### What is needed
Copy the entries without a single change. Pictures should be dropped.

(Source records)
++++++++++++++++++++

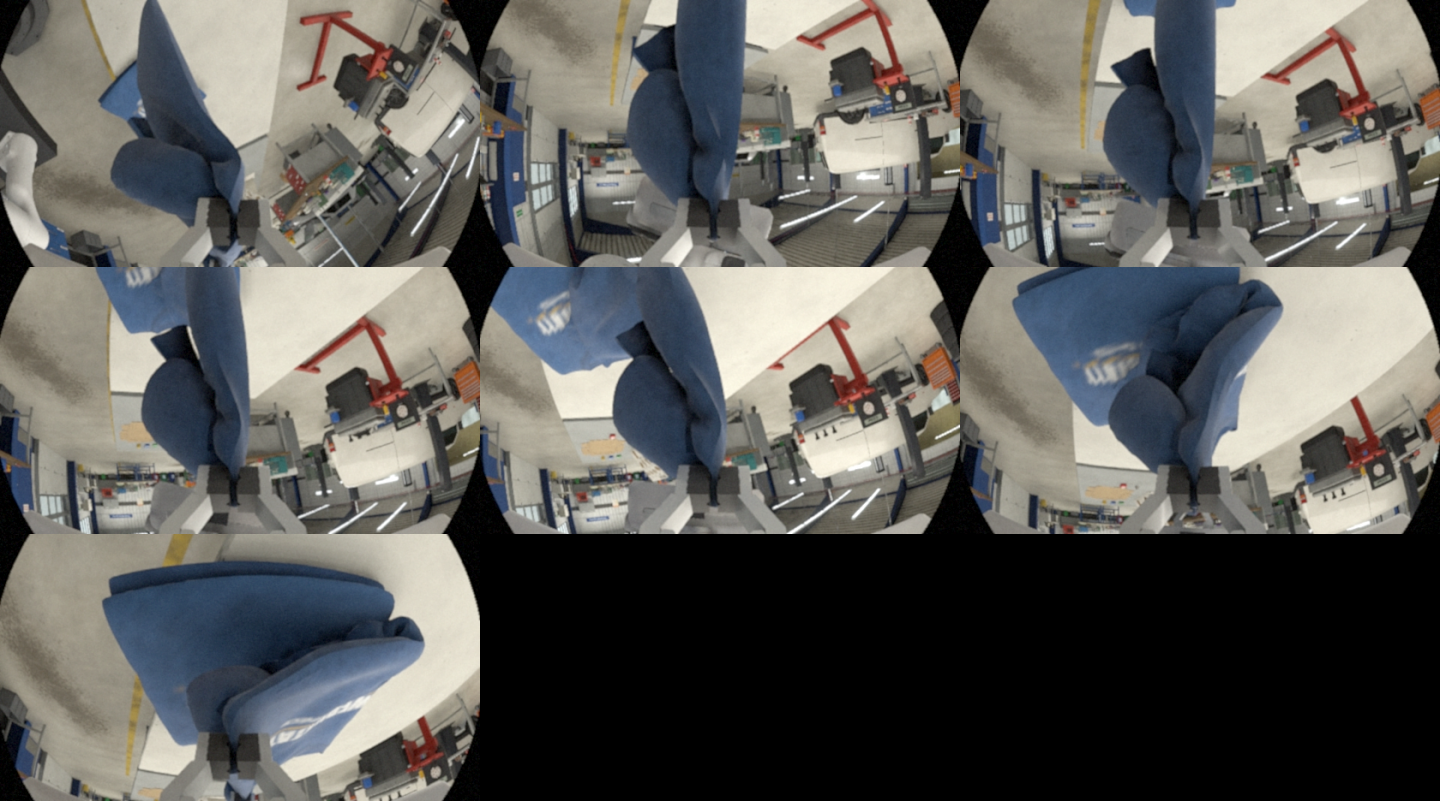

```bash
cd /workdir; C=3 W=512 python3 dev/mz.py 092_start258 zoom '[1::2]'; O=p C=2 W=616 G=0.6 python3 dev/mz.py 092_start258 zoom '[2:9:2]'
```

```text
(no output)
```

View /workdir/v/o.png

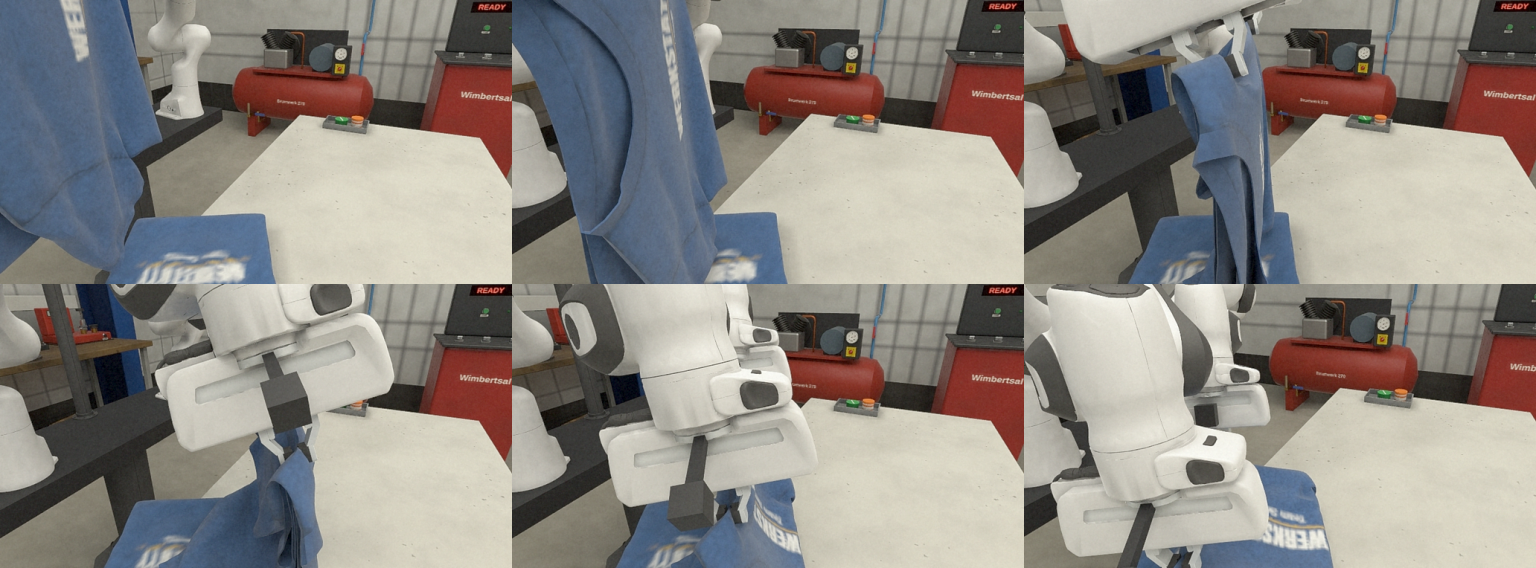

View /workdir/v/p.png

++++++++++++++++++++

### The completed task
```bash
cd /workdir; C=3 W=512 python3 dev/mz.py 092_start258 zoom '[1::2]'; O=p C=2 W=616 G=0.6 python3 dev/mz.py 092_start258 zoom '[2:9:2]'
```

```text
(no output)
```

View /workdir/v/o.png


View /workdir/v/p.png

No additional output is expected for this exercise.